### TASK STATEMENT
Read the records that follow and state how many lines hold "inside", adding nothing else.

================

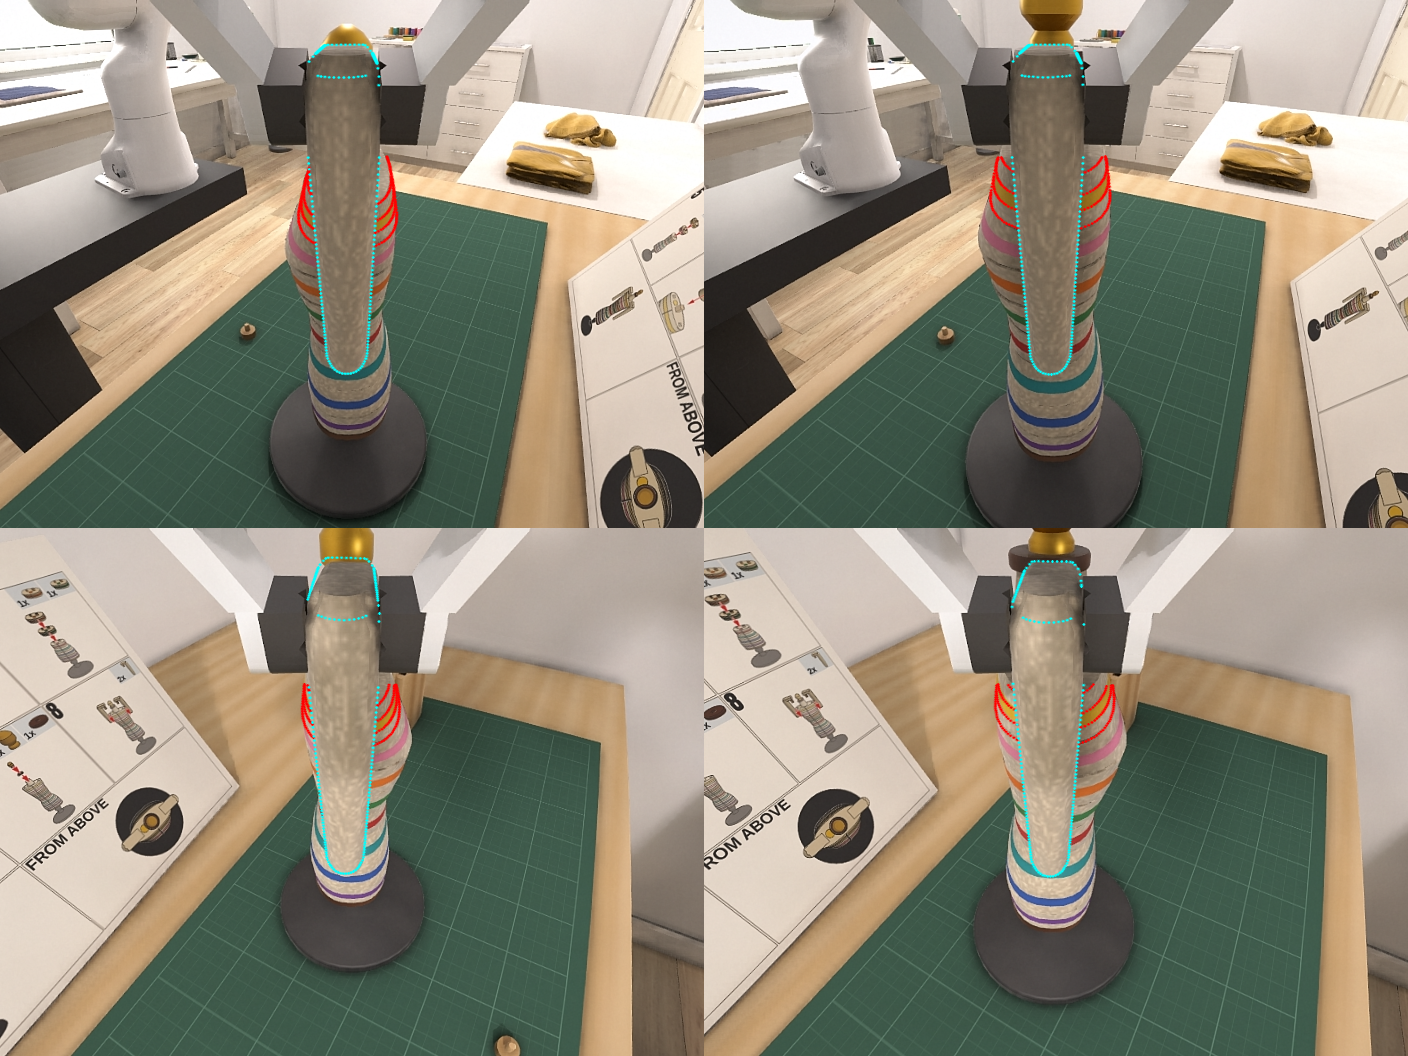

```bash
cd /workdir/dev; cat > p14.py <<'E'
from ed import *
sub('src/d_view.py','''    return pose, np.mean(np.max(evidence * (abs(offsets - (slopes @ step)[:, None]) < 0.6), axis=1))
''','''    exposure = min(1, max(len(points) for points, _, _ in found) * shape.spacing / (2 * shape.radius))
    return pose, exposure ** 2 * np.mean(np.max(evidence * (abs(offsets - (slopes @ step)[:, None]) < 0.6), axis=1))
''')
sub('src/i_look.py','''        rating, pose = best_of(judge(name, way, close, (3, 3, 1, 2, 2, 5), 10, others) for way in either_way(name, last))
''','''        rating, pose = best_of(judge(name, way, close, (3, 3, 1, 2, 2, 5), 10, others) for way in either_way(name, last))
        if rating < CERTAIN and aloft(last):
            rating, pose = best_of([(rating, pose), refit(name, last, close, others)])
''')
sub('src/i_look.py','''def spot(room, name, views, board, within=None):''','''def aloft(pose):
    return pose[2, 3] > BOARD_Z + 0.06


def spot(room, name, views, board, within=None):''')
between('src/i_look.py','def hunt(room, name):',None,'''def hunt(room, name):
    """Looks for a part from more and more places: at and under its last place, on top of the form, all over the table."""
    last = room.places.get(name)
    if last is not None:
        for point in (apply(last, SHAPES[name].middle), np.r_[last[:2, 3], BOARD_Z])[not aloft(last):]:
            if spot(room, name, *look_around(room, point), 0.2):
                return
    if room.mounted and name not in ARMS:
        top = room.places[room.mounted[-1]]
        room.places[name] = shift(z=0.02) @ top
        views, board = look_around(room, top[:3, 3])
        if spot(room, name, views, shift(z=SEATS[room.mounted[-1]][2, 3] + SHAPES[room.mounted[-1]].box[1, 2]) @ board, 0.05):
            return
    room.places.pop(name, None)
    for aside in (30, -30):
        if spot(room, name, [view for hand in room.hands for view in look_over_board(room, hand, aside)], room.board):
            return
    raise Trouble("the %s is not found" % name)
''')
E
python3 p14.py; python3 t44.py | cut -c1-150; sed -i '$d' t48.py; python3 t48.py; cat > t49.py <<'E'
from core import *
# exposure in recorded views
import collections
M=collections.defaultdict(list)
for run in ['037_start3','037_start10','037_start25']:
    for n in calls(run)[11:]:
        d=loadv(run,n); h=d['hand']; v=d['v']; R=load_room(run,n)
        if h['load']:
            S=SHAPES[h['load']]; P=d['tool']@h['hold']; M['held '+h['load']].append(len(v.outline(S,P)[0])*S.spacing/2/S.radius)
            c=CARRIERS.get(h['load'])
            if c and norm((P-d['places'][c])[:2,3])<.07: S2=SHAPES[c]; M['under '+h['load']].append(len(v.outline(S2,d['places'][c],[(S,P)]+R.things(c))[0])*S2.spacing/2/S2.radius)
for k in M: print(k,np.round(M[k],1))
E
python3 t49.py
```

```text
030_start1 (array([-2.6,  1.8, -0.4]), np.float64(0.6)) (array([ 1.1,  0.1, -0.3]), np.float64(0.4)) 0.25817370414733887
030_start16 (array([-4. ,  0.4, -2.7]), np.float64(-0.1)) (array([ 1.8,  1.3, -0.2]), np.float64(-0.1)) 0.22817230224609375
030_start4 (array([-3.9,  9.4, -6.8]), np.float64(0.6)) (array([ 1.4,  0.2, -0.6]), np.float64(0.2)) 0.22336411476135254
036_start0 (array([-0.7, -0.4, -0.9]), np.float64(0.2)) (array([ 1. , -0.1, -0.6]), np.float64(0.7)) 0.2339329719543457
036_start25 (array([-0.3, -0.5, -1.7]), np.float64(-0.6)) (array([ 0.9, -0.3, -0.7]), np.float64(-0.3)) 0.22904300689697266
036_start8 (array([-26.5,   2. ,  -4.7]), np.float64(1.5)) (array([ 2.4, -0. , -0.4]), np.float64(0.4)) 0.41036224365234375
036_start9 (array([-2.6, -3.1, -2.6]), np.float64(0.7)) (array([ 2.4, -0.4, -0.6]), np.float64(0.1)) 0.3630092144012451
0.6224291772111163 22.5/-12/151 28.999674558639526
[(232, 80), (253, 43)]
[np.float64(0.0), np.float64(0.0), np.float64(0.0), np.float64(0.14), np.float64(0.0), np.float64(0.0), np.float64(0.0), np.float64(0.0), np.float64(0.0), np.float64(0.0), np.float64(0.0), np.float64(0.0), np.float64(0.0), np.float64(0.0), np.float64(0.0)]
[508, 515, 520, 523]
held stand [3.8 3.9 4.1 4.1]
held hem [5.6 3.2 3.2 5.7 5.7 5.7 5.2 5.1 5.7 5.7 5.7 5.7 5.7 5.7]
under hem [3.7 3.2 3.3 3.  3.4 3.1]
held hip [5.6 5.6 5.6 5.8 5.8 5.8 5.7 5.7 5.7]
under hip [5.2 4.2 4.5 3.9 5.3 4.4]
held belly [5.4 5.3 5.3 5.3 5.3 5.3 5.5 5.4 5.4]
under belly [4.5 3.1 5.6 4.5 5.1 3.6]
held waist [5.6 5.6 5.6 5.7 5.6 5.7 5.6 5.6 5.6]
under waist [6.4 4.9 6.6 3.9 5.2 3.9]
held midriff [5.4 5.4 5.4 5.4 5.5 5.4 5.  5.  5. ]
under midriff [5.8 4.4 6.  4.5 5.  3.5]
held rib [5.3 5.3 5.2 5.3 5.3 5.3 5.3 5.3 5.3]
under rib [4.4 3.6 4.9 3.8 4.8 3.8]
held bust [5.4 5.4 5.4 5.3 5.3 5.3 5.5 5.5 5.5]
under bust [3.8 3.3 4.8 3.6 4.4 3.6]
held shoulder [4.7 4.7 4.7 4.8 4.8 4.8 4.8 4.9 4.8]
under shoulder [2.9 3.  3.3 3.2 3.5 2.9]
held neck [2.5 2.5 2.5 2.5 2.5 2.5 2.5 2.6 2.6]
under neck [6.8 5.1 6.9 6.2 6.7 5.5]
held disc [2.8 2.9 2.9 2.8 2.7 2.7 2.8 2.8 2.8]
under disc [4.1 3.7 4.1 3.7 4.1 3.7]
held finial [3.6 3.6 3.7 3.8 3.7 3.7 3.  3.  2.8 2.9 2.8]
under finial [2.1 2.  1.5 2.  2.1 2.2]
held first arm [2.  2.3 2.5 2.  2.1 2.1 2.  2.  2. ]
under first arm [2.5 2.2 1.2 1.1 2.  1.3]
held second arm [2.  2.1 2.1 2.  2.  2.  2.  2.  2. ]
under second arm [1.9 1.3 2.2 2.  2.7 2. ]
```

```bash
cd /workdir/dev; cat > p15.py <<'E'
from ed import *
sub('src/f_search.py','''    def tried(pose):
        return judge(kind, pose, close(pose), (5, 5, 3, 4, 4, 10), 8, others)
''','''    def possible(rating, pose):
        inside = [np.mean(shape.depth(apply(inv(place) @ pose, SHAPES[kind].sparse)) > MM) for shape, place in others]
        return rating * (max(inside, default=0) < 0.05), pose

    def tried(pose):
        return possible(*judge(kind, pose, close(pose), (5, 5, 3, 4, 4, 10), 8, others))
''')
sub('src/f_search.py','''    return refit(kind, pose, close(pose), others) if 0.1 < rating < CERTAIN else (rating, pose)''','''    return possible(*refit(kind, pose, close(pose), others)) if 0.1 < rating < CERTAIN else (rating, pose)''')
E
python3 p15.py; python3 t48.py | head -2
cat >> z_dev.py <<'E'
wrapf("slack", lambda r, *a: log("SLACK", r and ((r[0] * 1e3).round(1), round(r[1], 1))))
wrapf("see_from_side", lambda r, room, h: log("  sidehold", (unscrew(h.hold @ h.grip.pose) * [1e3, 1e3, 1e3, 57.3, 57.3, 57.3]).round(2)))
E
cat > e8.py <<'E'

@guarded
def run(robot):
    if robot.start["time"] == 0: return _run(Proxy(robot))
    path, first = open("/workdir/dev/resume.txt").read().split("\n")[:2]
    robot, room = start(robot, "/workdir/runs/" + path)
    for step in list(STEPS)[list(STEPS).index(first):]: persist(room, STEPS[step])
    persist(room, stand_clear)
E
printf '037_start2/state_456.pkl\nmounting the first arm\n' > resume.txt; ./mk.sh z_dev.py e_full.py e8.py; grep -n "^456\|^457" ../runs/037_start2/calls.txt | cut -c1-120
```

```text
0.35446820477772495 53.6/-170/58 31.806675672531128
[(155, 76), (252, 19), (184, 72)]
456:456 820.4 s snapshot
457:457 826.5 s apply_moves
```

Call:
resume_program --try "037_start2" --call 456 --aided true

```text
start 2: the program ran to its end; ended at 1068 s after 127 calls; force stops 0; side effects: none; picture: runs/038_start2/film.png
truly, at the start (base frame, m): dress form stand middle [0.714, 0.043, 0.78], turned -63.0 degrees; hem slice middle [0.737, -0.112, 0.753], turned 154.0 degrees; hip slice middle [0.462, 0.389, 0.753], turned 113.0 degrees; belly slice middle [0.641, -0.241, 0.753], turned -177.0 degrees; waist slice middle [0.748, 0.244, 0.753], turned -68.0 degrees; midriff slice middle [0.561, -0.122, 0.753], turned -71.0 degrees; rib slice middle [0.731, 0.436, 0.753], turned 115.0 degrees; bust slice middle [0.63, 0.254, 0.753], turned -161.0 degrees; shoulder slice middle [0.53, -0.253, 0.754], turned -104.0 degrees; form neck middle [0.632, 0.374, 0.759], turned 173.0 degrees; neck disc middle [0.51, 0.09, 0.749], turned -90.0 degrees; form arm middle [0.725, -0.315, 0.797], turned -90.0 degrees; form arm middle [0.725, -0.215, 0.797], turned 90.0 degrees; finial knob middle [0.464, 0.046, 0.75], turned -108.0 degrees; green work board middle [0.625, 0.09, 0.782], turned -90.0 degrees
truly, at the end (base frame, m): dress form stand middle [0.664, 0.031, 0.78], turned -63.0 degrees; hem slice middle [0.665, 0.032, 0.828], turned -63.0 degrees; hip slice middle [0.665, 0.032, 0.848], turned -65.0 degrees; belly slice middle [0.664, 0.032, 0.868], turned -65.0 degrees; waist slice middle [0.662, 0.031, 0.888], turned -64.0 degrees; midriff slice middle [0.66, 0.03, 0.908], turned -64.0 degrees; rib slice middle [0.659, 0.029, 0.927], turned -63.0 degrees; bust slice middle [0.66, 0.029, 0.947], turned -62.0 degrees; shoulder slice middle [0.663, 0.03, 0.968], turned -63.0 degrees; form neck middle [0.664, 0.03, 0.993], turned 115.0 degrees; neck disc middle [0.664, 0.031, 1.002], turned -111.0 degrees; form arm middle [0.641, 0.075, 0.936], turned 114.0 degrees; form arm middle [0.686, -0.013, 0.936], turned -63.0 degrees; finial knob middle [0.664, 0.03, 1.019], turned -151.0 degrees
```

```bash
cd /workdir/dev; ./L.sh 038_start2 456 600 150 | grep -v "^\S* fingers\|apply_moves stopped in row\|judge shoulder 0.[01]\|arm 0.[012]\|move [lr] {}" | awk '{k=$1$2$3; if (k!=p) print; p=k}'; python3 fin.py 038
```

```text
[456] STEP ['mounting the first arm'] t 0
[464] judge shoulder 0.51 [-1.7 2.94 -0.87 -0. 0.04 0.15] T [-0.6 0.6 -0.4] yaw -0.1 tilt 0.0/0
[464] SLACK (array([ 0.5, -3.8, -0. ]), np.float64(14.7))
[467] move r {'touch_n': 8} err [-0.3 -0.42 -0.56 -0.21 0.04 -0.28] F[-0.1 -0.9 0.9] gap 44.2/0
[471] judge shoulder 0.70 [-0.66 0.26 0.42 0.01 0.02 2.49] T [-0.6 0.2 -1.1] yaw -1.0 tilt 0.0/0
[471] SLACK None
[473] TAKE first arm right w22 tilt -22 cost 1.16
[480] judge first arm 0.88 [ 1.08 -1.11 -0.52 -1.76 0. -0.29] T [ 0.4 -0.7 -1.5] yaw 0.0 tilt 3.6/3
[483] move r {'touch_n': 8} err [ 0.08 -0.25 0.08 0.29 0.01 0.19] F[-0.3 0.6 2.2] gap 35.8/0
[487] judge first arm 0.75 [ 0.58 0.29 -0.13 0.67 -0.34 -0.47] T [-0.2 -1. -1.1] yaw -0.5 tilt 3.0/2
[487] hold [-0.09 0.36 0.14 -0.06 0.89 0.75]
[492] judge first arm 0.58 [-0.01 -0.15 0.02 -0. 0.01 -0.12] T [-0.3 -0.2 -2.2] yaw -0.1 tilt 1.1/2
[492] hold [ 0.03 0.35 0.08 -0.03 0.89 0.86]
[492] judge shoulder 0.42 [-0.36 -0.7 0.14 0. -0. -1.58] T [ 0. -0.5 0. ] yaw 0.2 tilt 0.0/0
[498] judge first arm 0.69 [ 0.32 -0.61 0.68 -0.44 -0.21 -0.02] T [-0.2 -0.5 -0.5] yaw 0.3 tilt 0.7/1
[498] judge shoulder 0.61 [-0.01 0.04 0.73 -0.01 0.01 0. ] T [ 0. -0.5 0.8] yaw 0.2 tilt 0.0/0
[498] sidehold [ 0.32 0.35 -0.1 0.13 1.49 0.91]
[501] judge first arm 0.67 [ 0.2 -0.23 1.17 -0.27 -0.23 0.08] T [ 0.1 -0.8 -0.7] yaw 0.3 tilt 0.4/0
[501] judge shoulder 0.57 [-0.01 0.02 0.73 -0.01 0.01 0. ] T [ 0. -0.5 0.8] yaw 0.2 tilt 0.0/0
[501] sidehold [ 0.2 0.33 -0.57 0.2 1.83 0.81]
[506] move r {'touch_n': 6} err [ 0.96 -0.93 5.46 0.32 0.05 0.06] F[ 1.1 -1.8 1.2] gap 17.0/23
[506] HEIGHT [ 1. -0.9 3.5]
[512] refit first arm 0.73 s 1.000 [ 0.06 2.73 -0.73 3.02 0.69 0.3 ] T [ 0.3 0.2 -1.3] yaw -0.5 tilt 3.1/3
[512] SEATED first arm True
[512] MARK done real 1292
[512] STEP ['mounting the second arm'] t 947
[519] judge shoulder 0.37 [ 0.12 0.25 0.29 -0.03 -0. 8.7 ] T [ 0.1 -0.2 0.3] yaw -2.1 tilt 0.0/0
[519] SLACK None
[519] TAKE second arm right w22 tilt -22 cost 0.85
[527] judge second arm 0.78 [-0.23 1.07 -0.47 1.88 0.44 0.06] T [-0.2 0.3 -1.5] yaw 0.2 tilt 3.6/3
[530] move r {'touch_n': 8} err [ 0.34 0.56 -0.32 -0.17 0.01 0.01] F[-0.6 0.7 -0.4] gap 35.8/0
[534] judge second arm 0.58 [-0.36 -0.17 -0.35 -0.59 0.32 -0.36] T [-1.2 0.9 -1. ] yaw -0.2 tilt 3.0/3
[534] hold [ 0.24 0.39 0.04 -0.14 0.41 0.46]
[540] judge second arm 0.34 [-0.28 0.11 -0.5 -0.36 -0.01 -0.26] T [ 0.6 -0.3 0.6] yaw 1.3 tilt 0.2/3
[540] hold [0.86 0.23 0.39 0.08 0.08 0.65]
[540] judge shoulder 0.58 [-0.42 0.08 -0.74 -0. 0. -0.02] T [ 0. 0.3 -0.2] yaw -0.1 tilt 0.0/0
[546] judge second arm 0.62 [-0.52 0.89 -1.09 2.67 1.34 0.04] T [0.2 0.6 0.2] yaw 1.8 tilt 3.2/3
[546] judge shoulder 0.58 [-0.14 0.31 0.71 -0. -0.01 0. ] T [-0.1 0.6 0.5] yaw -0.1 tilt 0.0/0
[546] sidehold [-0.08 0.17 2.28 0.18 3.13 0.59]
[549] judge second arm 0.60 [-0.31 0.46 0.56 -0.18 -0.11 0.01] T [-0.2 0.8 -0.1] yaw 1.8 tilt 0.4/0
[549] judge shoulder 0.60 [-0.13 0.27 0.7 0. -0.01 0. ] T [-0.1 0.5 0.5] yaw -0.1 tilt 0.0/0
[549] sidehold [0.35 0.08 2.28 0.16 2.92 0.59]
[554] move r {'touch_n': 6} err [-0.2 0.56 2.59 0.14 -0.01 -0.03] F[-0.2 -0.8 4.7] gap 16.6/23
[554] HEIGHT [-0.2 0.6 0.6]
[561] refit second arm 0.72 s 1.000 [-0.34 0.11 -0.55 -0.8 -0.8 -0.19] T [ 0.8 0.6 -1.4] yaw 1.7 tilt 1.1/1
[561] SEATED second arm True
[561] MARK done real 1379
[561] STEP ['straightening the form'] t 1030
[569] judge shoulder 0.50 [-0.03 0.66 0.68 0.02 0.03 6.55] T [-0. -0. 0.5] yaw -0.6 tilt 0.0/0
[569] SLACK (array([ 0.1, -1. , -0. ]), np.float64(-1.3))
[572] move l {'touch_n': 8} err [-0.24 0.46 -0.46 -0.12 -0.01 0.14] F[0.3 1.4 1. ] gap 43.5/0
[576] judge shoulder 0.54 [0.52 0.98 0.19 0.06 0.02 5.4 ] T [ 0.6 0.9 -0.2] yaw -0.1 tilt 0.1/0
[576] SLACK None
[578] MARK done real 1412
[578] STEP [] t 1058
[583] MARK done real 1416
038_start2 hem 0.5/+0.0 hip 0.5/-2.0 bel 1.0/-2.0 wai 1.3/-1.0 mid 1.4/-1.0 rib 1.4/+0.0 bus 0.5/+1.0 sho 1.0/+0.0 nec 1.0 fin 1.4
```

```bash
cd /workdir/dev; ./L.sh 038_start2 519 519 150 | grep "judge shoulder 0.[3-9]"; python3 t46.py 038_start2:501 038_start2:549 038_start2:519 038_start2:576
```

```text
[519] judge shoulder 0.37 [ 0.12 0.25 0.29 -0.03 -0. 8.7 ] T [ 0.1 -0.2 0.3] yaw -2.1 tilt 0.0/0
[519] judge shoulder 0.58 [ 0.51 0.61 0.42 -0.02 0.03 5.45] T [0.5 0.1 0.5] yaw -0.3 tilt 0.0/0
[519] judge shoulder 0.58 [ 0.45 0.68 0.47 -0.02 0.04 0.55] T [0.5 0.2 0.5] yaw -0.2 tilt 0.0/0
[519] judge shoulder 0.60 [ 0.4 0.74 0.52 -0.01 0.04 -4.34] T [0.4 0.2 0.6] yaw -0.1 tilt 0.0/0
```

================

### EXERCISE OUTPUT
2